Осип Мандельштам
Запись 2013 года
Вдруг бессонной ночью – здесь, в Алматы – почему-то всплывает тот вечер в Араратской долине. Мы с Валькой Туром в командировке – он от журнала “Октябрь”, я от Союза кинематографистов, где мы все состоим в молодежном объединении под руководством Даниила Храбровицкого и Анатолия Гребнева.
Потом мы уже с Наташей Рязанцевой сами руководили этим объединением.
Да, сидим ночью недалеко от Октемберяна в каком-то маленьком духане – у радушного Нерсеса – при станции, пьем много дешевого вина и смеемся. Дует сильный ветер. Дверь распахивается, и видно, как деревья клонятся под ветром в одну сторону – черные кипарисы на черном диком небе.
Помню воздух и цвет вечера…
Если бы вспомнить все запахи, все звуки, все взгляды.
Чем занимается в Ереване мама? Она не имеет профессии. “Подрабатывает”. Печатает на машинке для театра ужасные пьесы местных авторов и роли из репертуара. У нее привезенный отцом, военным корреспондентом, “с войны”, большой канцелярский “Континенталь” с изображением западного города и фабрики – на металлической пластинке, закрывающей клавиатуру.
Молоденькая, беленькая Зоя, наша соседка по гостинице, жена подполковника Владимира Степановича, отправила меня вечером в ближнюю аптеку за минеральной водой. И я бегу назад по бульвару, отчаянно боясь темноты, прижимаю к груди зеленую бутылку “Арзни”, как пакет с “аллюром три креста”, и для смелости играю в Тимура. “Дочь командира в беде!” – “Жена командира в опасности!”
Прошло 65 лет, а я слышу, как бегу в темноте… В Армении…
Наброски из ненаписанного романа
Сашка очень любил это осеннее южное состояние – вроде бы увядания, на самом деле бесконечности, явленной в формах гораздо более изысканных и разнообразных в красках, чем в пору цветения, полноты и самодовольства природы.
Желтые и странно для москвича зеленые деревья бульвара, фонтанчики. Борис бьет Сашку ладонью по голове, потом бежит за ним и плачет. Он несильно, по-утреннему пьян. Сашке стыдно за него. Потом они шли куда-то днем, в театр, может быть, и он на лестнице, поставив ногу на ступеньку, завязывал шнурок, и Сашка увидел, что на нем нет носок. И ему стало уж совсем – мучительно – стыдно. И потом в театре, где Борис вел себя, как всегда, развязно и хмельно, он страдал и мечтал, чтобы никто не заметил его голые ноги.

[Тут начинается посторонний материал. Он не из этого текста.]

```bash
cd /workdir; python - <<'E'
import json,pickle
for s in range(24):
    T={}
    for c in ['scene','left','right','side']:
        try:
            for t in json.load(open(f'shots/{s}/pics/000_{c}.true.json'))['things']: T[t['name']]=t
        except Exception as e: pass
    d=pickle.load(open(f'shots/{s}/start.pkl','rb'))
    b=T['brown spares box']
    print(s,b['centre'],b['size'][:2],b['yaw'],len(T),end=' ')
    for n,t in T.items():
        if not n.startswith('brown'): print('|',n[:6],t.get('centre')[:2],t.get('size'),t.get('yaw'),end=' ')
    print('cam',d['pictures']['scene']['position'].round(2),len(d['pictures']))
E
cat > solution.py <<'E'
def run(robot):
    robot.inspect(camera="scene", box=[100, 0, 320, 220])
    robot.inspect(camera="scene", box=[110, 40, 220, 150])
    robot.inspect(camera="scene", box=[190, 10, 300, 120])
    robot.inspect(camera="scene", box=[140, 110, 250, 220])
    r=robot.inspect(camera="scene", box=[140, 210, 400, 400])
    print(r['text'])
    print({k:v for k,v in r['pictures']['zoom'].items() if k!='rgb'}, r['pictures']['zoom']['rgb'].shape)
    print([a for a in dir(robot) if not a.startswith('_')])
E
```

Вспоминаю, что отчим Борис всегда возил с собой реквизит – складной шапокляк, раскрывающийся от удара о колено, шпагу с откидывающейся гардой, на которой был вензель “N”, принадлежавшей какому-то французскому офицеру наполеоновского времени, и совершенно бессмысленные твердые, вечно крахмальные пристегивающиеся манжеты, которые невозможно было пристегнуть.
Запах кочевья, подгоревшего аджапсандала, который мама неумело готовила на керогазе в углу нашего номера. Домашняя жизнь ей никогда не удавалась как постоянный уклад. Но она ее красила в дни праздников и гостей – в прямом смысле, в смысле милого персикового румянца – и возбуждала, но ненадолго. Остались выцветшие маленькие листочки с химическими расплывающимися расчетами и итогами трат.
Переписанные мамой на голубом почтовом листочке стихи песен Вертинского.
Видимо, Вертинский – в невероятной ереванской дали – первый открыл для меня ощущение лирики и чувства. А еще раньше мама пела мне на ночь “Желтого ангела”.
Разговоры о Вертинском – легенды. Бабушка видела его в Киеве в костюме Пьеро. “Вертинская” жизнь – как тоска по какой-то иной жизни, прошедшей, которая никогда уже больше не наступит. Но представляется как райская.